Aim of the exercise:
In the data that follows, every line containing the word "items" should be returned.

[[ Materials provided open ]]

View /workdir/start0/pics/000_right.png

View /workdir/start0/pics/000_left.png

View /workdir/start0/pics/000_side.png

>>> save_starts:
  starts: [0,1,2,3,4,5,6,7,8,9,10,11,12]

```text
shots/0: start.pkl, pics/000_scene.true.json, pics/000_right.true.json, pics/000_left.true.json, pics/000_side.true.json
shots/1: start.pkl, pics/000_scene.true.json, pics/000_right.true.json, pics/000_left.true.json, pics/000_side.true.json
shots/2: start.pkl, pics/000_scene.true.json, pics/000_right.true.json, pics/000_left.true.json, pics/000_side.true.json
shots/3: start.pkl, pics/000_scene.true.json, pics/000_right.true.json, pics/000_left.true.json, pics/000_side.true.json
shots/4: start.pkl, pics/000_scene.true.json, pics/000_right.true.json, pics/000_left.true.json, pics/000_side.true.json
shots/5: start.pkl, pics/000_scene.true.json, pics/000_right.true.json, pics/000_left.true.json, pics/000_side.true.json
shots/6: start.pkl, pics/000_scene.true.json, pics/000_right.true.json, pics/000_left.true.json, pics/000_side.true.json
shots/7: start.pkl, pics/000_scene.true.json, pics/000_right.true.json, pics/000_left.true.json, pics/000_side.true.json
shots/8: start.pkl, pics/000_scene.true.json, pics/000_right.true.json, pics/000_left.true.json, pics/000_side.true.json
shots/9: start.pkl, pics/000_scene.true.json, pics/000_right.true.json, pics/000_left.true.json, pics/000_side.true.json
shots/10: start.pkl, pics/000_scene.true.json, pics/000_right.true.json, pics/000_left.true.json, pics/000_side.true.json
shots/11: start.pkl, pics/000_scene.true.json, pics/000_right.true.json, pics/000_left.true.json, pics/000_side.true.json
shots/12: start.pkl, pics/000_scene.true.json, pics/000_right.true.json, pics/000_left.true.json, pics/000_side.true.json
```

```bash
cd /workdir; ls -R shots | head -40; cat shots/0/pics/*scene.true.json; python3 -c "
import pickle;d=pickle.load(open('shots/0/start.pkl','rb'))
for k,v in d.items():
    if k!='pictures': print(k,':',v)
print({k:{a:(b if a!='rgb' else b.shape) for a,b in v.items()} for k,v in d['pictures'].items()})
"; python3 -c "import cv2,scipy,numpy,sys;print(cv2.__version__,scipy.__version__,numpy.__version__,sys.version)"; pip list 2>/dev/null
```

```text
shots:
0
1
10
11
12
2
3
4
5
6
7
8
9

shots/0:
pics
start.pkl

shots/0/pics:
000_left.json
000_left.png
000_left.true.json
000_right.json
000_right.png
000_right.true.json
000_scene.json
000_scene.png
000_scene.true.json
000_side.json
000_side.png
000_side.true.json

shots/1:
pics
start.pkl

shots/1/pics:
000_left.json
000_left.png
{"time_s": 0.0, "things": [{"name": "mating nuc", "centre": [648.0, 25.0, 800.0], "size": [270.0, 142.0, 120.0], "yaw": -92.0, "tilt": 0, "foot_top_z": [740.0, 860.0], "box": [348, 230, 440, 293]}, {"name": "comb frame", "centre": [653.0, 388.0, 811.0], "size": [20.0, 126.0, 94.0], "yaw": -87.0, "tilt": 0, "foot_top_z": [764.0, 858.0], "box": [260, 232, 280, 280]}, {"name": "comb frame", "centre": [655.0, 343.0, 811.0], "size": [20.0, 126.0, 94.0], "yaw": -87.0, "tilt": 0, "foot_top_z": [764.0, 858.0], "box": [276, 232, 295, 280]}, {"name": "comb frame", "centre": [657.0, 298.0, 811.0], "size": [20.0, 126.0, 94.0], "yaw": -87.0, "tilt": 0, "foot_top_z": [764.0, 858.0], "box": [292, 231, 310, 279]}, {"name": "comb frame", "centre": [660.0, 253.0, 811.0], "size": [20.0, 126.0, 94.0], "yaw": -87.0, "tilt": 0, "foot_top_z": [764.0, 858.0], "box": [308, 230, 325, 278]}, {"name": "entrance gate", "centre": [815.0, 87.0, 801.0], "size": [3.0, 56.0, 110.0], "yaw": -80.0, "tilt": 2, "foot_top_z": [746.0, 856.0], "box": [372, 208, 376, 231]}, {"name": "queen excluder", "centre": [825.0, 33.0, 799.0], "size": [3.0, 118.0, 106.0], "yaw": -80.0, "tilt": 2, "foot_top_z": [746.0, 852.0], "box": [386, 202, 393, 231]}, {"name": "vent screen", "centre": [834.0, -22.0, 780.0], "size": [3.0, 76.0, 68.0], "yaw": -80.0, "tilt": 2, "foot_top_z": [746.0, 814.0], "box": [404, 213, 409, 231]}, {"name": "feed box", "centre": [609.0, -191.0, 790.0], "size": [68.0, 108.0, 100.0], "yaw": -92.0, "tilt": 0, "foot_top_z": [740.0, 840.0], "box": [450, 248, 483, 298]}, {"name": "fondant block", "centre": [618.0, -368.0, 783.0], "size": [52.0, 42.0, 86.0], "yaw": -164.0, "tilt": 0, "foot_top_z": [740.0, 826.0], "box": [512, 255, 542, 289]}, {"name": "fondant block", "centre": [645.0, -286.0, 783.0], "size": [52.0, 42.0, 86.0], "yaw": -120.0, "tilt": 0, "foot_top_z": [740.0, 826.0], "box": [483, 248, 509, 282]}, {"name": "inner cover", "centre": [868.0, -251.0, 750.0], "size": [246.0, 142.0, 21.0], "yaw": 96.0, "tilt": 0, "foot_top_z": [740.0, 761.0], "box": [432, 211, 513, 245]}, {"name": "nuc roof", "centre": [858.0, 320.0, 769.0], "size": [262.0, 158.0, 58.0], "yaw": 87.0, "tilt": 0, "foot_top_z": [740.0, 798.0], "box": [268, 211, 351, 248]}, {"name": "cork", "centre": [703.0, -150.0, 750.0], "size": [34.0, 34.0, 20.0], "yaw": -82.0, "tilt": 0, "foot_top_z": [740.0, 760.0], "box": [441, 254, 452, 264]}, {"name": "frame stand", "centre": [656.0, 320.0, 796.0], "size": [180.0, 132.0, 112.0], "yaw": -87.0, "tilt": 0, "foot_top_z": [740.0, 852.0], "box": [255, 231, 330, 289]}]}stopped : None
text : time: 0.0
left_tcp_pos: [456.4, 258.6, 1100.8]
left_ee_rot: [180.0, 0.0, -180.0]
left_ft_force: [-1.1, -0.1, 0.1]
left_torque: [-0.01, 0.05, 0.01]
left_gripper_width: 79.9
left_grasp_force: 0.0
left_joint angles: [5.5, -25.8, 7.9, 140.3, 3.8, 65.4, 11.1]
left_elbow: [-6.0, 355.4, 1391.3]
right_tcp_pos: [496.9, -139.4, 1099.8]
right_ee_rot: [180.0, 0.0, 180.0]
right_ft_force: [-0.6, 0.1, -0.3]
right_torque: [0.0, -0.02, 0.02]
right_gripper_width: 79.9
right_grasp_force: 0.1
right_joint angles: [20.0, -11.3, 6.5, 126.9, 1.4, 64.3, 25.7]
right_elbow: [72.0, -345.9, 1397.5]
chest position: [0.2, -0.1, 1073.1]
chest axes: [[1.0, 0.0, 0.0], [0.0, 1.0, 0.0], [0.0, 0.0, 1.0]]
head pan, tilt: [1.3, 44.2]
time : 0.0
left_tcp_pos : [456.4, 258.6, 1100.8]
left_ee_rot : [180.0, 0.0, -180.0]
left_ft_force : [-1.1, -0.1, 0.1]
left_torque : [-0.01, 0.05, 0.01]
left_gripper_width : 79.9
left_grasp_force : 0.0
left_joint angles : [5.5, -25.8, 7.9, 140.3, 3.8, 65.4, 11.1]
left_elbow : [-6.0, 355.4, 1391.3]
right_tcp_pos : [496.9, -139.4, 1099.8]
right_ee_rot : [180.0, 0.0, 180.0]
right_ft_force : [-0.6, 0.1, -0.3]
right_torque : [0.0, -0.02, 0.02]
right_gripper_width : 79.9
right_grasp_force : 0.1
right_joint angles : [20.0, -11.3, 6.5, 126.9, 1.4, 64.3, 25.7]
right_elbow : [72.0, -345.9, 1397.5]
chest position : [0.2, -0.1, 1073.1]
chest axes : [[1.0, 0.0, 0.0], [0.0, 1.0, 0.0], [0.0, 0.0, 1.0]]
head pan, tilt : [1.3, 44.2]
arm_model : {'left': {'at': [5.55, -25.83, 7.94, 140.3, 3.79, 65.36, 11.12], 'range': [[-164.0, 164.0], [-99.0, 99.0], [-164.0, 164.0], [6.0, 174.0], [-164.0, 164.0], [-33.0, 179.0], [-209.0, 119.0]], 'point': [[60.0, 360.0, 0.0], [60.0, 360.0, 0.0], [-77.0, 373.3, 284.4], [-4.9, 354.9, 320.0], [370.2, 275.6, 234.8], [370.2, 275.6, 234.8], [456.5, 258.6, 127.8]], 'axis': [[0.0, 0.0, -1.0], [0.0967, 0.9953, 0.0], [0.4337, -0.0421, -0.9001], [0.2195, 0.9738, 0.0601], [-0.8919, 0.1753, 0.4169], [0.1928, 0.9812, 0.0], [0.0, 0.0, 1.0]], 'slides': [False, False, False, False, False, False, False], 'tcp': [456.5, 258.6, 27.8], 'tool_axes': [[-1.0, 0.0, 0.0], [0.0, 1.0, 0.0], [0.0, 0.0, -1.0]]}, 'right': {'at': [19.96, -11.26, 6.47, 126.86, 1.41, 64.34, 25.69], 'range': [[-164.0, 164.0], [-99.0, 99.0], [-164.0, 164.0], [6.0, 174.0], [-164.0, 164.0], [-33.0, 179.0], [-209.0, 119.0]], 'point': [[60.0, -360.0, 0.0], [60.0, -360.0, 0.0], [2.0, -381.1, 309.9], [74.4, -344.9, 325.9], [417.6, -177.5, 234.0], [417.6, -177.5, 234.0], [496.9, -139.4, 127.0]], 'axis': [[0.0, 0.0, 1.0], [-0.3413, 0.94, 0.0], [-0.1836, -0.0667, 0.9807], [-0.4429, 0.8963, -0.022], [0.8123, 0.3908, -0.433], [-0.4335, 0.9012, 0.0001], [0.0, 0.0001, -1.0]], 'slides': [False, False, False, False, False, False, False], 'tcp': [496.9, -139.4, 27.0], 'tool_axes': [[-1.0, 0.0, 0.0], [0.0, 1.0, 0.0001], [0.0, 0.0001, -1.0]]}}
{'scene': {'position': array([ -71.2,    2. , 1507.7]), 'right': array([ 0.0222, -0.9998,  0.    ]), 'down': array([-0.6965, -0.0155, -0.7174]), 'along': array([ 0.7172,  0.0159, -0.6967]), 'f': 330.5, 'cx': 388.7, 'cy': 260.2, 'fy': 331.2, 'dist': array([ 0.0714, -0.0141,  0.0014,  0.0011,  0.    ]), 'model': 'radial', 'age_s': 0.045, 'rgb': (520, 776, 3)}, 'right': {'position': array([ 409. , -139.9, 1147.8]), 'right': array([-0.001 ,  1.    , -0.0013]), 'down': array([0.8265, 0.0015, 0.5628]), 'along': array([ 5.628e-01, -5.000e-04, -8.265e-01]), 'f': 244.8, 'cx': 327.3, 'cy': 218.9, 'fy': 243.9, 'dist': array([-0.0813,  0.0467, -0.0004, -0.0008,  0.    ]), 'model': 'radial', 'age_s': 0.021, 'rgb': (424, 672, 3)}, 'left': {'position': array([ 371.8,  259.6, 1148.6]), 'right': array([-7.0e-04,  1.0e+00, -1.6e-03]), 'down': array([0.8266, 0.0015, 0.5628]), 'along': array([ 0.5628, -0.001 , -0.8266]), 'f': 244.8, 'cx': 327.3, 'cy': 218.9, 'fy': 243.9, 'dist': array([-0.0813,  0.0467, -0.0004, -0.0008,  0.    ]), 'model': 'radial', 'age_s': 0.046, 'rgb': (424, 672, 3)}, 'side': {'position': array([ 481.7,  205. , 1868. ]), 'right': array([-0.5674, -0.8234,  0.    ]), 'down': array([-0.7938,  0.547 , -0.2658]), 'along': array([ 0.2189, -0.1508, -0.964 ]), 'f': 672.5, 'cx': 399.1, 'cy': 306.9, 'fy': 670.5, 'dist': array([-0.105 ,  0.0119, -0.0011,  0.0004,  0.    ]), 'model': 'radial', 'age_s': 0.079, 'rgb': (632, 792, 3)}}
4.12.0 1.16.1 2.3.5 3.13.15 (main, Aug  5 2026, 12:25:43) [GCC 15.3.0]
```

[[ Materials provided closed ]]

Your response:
for k,v in d.items():
print({k:{a:(b if a!='rgb' else b.shape) for a,b in v.items()} for k,v in d['pictures'].items()})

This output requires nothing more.